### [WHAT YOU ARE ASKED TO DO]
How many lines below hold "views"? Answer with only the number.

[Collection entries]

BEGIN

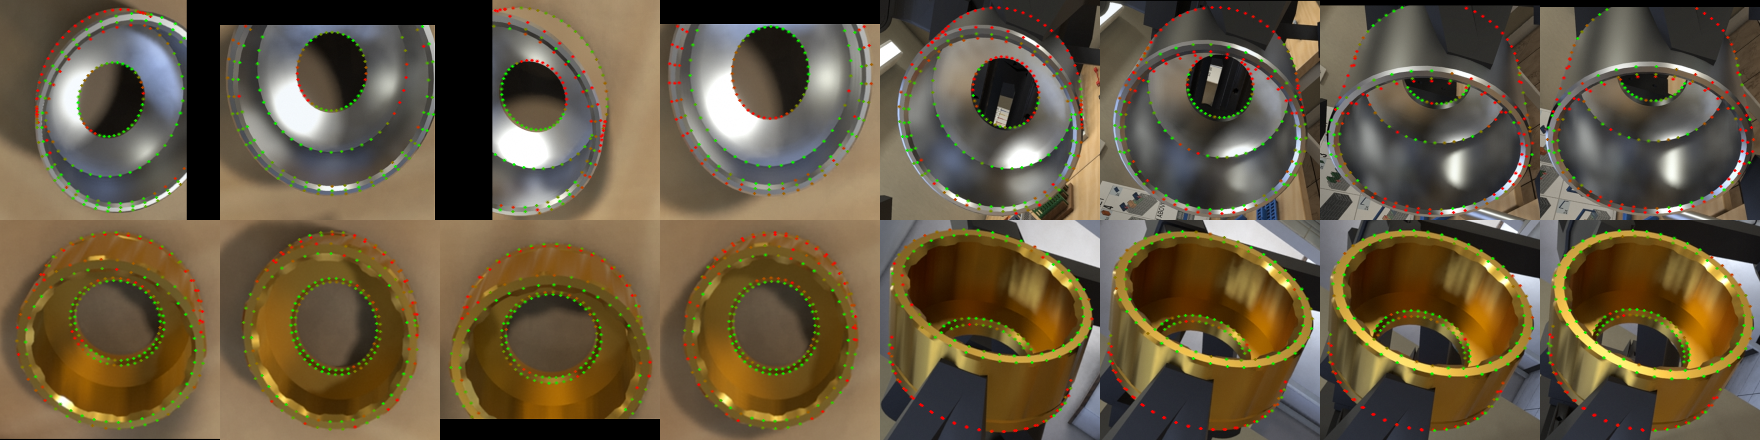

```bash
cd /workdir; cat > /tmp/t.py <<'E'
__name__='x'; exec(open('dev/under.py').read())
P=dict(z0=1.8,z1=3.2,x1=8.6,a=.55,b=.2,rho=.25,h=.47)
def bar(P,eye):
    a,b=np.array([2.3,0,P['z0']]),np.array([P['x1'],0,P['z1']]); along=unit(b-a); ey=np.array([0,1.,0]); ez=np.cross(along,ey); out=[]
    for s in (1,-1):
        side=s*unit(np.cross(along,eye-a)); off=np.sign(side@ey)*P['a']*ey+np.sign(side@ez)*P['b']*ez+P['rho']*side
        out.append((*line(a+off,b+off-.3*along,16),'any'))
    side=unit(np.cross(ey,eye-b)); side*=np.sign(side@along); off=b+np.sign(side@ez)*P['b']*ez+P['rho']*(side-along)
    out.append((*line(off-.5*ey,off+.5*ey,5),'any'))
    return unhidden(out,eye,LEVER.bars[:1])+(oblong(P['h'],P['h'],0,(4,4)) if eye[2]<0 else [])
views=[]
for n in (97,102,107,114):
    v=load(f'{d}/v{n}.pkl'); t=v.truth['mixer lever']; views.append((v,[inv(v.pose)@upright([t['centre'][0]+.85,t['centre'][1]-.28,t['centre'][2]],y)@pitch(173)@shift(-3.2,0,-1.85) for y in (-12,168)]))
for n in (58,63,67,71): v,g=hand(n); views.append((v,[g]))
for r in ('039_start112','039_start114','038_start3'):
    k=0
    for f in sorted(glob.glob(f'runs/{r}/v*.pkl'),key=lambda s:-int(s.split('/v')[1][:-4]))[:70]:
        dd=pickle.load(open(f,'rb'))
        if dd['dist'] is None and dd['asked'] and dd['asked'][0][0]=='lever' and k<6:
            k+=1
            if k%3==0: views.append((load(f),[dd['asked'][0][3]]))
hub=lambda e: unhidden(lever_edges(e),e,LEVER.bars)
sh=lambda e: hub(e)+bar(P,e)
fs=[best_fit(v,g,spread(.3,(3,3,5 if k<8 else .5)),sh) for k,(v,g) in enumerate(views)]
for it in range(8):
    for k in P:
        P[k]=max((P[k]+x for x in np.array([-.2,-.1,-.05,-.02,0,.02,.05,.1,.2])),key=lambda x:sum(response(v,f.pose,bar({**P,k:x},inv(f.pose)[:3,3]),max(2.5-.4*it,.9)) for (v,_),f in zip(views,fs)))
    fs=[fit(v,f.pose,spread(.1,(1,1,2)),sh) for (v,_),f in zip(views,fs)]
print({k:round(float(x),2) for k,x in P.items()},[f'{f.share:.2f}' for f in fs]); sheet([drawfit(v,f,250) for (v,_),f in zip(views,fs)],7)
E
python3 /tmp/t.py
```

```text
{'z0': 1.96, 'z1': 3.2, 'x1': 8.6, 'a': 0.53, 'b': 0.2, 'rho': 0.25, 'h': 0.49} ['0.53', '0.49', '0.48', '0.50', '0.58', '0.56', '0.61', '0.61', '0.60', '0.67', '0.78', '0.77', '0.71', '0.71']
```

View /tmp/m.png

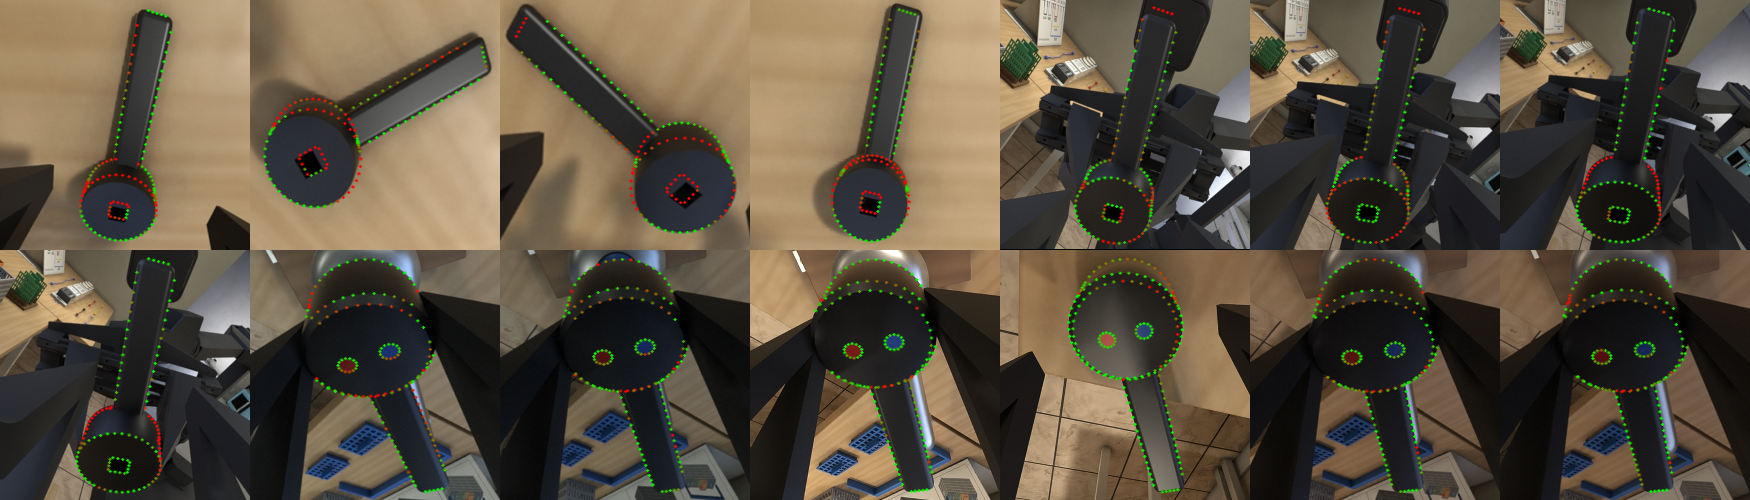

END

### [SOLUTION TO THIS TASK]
8